In 1937 Clancy contested a professional fight at Leichhardt that netted him 22s. 6d., which covered his fare to Port Kembla to take up an apprenticeship as a bricklayer with Australian Iron & Steel Ltd. He began to represent other apprentices in disputes with management. His political consciousness was raised in 1938-39 by the dispute over the export of pig-iron to Japan, and further in 1940 by the strike called by the Australasian Coal & Shale Employees’ Federation which led to the closing of the Port Kembla steel works and to his sacking. When the works reopened he returned to a job there.

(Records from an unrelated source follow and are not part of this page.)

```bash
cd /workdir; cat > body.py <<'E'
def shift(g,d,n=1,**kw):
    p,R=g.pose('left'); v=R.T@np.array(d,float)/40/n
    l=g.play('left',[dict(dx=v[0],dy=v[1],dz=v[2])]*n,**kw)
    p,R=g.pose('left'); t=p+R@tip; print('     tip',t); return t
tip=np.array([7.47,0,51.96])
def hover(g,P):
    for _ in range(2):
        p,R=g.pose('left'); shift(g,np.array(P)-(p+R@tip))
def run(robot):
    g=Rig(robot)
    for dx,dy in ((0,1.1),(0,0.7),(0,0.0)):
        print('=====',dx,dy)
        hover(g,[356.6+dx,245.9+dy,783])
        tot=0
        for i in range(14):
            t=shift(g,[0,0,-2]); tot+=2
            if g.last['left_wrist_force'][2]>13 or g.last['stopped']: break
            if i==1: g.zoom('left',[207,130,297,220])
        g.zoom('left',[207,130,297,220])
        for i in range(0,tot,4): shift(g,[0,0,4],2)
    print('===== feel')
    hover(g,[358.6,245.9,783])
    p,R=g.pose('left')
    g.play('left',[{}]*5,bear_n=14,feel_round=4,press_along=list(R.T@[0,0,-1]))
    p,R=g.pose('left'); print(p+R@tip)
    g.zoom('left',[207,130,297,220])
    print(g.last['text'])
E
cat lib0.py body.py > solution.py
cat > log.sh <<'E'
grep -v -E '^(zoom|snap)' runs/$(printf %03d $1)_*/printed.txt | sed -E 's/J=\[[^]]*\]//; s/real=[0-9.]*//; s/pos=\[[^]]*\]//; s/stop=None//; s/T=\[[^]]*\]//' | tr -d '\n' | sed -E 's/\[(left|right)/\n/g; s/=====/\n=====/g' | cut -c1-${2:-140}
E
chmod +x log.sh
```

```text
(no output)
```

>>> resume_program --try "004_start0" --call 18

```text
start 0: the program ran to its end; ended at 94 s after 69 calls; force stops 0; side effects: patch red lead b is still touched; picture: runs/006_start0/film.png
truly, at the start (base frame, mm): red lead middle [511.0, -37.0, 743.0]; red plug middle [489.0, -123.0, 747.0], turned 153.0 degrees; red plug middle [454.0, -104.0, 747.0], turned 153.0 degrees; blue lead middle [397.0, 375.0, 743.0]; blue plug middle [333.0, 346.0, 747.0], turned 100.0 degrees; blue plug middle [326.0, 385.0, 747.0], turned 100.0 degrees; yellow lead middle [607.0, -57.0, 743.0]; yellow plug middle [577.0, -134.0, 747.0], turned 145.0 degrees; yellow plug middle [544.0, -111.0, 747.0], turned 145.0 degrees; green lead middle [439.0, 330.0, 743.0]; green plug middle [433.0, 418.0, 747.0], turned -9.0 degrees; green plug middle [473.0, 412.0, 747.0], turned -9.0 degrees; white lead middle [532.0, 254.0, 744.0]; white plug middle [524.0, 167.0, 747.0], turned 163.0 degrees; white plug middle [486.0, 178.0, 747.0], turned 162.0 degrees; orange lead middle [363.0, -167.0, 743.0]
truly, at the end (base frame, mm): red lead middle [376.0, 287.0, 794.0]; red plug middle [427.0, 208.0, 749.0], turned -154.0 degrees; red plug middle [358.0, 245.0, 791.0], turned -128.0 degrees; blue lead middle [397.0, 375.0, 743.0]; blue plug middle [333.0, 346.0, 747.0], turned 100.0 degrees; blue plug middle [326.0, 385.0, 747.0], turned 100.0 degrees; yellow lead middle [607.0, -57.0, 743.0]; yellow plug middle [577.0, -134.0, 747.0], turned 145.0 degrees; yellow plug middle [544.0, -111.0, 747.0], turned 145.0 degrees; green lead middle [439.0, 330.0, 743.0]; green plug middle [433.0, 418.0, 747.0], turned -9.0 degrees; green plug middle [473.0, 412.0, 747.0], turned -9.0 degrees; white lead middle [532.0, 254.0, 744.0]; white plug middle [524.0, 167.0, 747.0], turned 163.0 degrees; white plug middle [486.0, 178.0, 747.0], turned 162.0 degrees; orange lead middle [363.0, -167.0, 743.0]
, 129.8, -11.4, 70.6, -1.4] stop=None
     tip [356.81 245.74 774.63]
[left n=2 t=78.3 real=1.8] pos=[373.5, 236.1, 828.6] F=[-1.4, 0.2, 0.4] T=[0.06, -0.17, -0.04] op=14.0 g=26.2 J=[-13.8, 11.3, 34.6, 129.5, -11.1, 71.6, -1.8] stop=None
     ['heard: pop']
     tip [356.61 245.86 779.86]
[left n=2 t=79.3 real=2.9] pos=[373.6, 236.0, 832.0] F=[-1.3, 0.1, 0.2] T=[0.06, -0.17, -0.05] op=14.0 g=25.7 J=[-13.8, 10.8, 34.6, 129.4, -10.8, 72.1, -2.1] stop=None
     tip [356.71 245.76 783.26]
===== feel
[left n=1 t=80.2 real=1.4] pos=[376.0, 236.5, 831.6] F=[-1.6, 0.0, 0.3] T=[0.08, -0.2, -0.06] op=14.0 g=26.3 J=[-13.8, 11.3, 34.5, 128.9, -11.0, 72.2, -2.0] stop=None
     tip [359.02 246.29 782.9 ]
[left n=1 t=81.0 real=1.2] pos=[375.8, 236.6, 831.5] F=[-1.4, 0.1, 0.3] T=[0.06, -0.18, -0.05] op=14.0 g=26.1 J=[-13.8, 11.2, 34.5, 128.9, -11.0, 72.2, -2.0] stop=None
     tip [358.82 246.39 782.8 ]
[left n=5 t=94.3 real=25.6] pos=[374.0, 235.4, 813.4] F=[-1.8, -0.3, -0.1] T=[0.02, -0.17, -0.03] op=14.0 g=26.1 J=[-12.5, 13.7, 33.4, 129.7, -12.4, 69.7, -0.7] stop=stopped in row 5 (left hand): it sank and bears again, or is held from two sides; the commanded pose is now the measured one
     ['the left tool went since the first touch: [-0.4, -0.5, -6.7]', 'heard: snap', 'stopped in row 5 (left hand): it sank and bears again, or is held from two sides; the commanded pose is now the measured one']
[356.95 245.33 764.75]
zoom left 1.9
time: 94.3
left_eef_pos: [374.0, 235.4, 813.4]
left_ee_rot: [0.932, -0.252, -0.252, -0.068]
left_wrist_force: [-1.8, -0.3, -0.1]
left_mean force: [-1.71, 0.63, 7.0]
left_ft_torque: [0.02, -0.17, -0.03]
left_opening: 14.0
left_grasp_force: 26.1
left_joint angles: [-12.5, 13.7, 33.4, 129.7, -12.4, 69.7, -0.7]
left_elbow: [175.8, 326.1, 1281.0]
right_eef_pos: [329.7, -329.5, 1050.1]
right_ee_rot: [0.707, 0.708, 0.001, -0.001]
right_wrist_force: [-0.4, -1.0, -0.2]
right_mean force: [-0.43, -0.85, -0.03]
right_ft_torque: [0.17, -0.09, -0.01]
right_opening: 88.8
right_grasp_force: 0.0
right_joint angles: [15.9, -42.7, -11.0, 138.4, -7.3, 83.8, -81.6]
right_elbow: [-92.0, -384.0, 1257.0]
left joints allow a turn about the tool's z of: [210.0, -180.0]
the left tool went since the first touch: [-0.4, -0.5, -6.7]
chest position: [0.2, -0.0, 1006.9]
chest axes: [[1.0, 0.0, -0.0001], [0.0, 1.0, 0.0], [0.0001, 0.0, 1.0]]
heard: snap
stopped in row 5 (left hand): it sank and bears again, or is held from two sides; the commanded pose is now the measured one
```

Early in 1941 Clancy joined the United Operative Bricklayers’ Trade Society of New South Wales. After the bricklayers and carpenters amalgamated at State level in 1942, he was elected to the committee of the new organisation. In February 1943 he became secretary of the South Coast district council of the Building Workers Industrial Union of New South Wales. On 10 August 1940 Clancy had married Alma May Thomas, a machinist, at St Francis Xavier’s Catholic Church, Wollongong. He studied Marxism with the intention of converting Alma, whose family were committed socialists, to Catholicism. Instead he became a Marxist and in 1943 joined the Communist Party of Australia. Elected as a delegate to the South Coast branch of the Labor Council of New South Wales, he soon became a vice-president. He later served on the parent body in Sydney for many years until he moved to the federal sphere.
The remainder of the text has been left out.